I still struggle with being open about my experiences. In some situations I just don't feel safe talking about my mental health. Not everyone understands and there are still a lot of people who think we're making it all up. I'm not entirely sure those people are as happy as they pretend. Not everyone struggles with severe mental health issues, but I think everyone falls somewhere on the spectrum. Some people really can make themselves feel better by thinking positively or meditating or exercising. Some of us need extra help. There's no shame in that.

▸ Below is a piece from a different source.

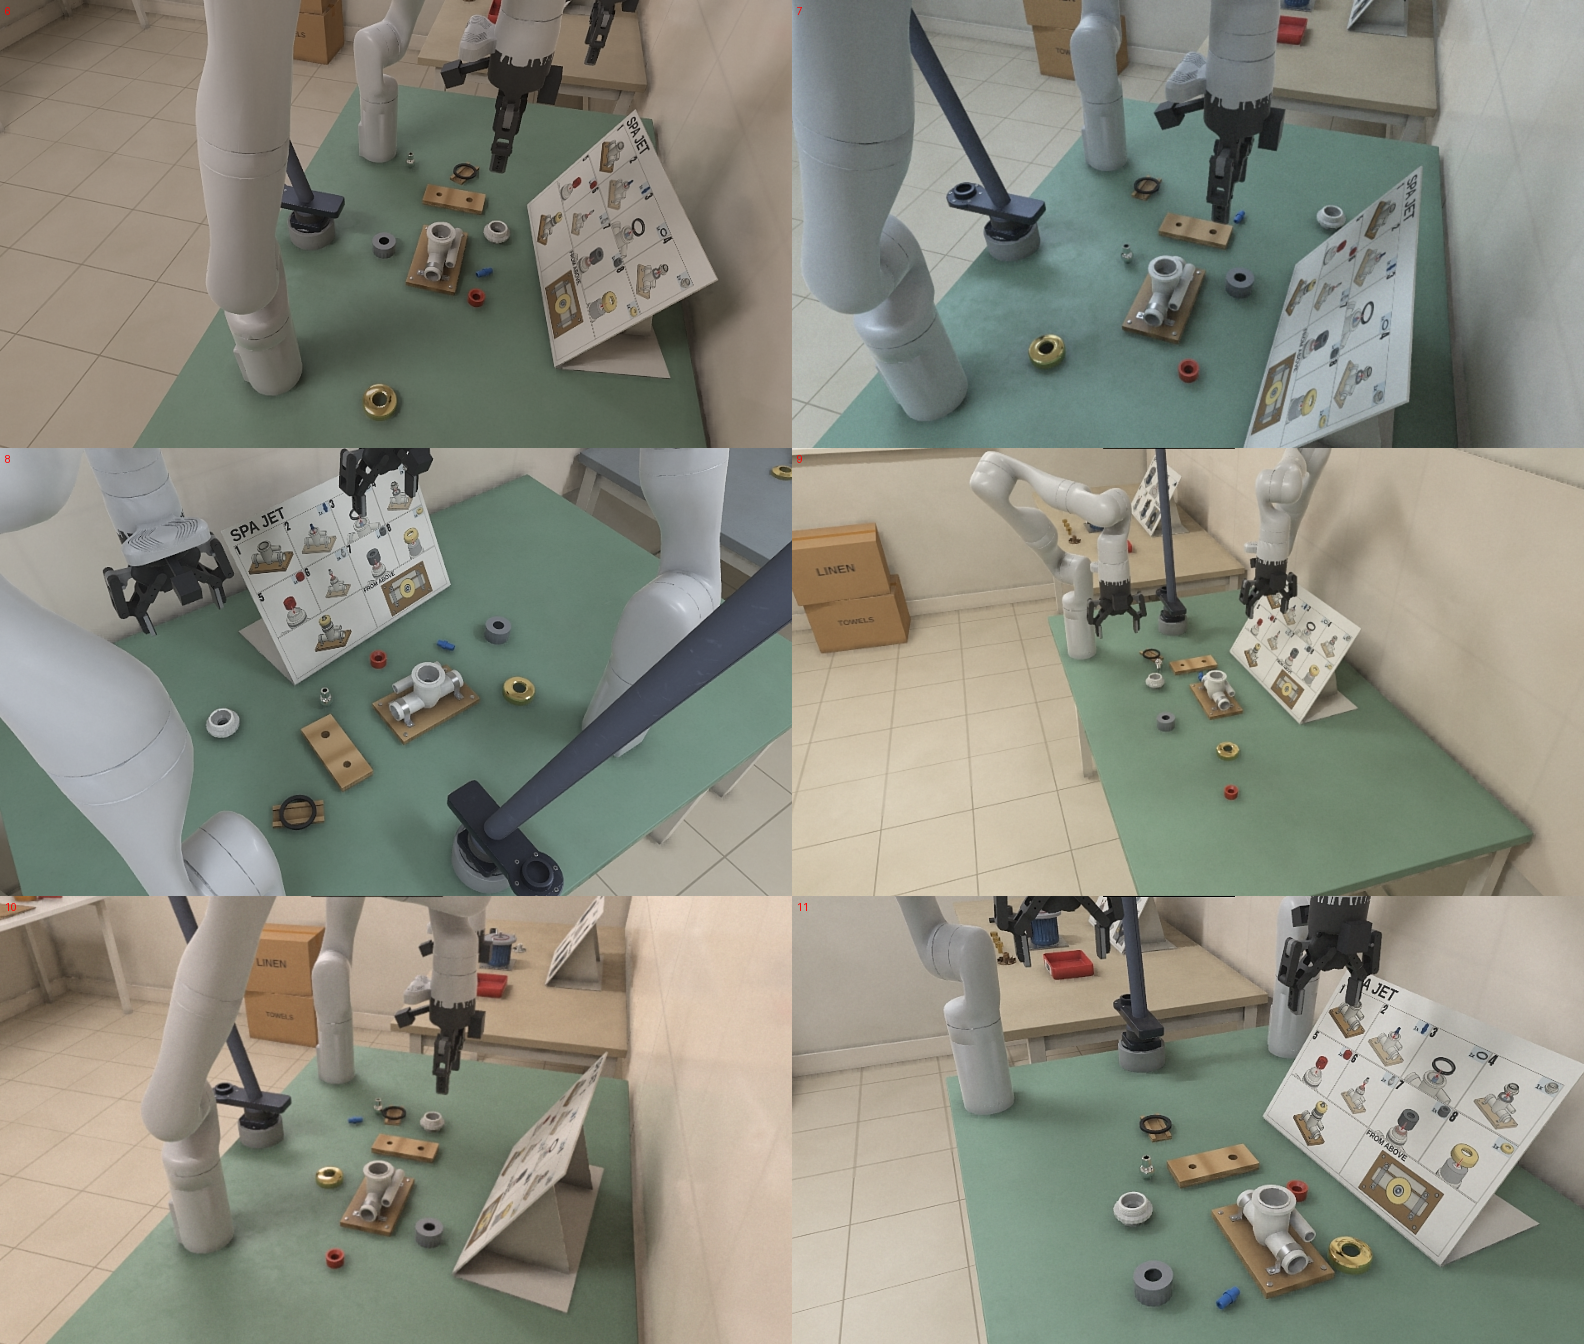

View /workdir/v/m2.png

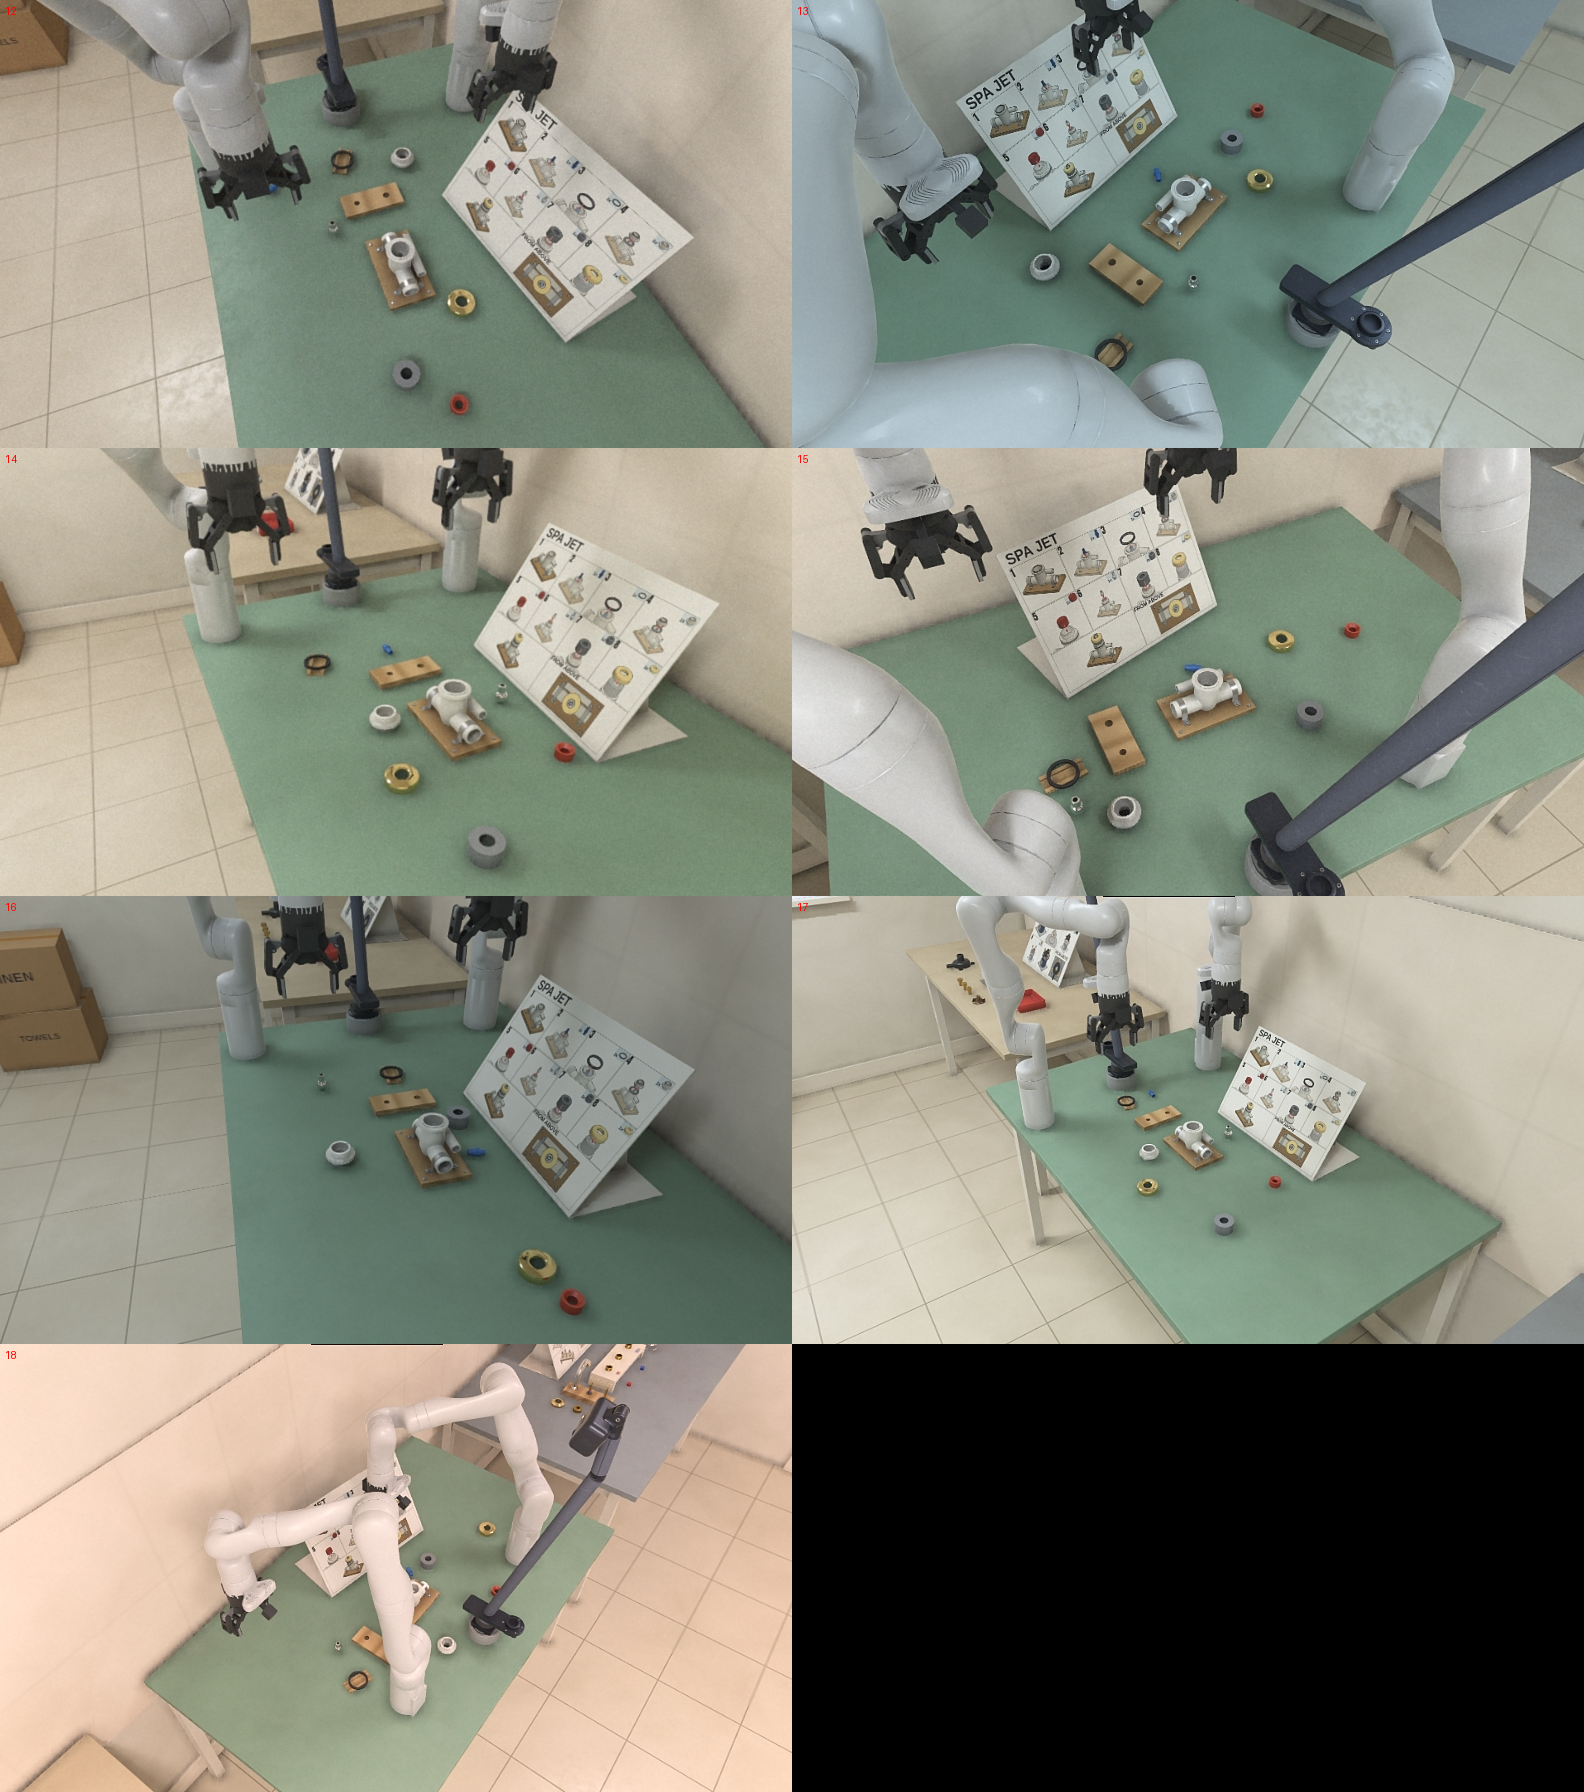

I always say, if you're just having a bad day or a bad week, play your favorite music, try meditation, try thinking happy thoughts. But if your bad day or week has turned into a bad month which has turned into a bad year which has turned into you honestly can't remember the last time you were truly happy?......go see someone, as soon as possible. Go see your doctor, go through the referral process for a therapist, go see the counseling services at your school, do whatever you have to do but just do it. You deserve to be happy. And don't listen to anyone who tells you otherwise. Yes, life is tough and you're going to have bad days, but you should be having more good days than bad so if you're not, get yourself the help you need and deserve. You are a special, beautiful, unique, magical snowflake and that is a good thing. You are precious and loved and wanted. And it really does get better.